• Binary information received from an external device is usually stored in memory for later processing. Information transferred from the central computer into an external device originates in the memory unit.


  • The CPU merely executes the I/O instructions and may accept the data temporarily, but the ultimate source or destination is the memory unit.


  • Data transfer between the central computer and I/O devices may be handled in a variety of modes.


  • Some modes use the CPU as an intermediate path; others transfer the data directly to and from the memory unit.


  • Data transfer to and from peripherals may be handled in one of three possible modes:


  • 1. Programmed I/O
    
    2. Interrupt-initiated I/O
    
    3. Direct memory access (DMA) 
    

  • Programmed I/O operations are the result of I/O instructions written in the computer program.


  • Each data item transfer is initiated by an instruction in the program.


  • Usually, the transfer is to and from a CPU register and peripheral. Other instructions are needed to transfer the data to and from CPU and memory. Transferring data under program control requires constant monitoring of the peripheral by the CPU.


  • Once a data transfer is initiated, the CPU is required to monitor the interface to see when a transfer can again be made. It is up to the programmed instructions executed in the CPU to keep close tabs on everything that is taking place in the interface unit and the I/O device.


  • In the programmed I/O method, the CPU stays in a program loop until the I/O unit indicates that it is ready for data transfer. This is a time-consuming process since it keeps the processor busy needlessly.

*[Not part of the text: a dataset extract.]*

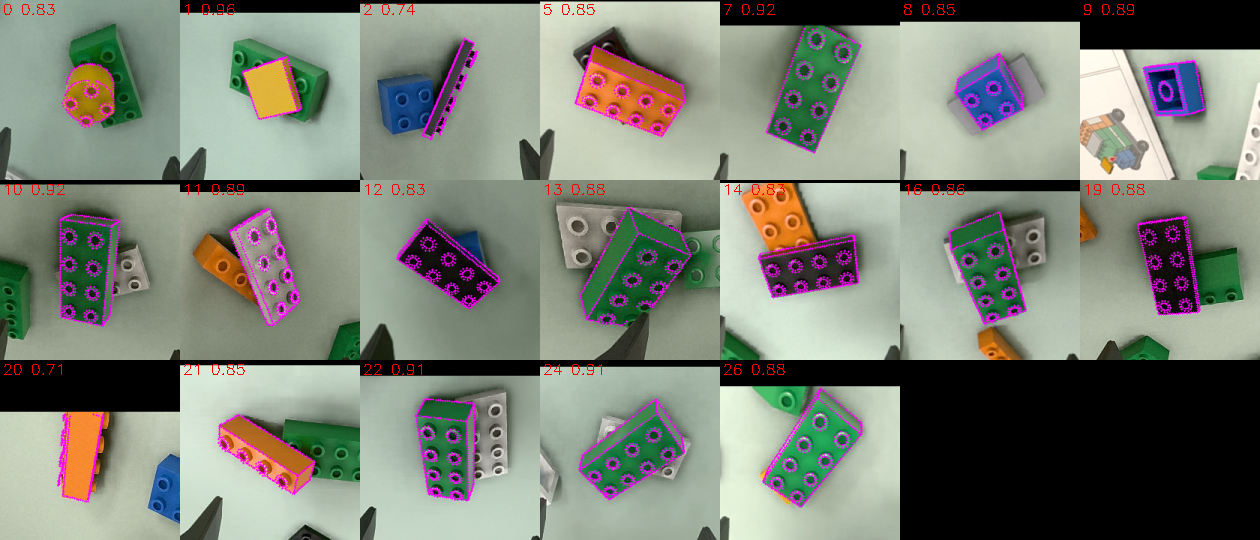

  • It can be avoided by using an interrupt facility and special commands to inform the interface to issue an interrupt request signal when the data are available from the device. In the meantime the CPU can proceed to execute another program.


  • The interface meanwhile keeps monitoring the device. When the interface determines that the device is ready for data transfer, it generates an interrupt request to the computer. Upon detecting the external interrupt signal, the CPU momentarily stops the task it is processing, branches to a service program to process the I/O transfer, and then returns to the task it was originally performing.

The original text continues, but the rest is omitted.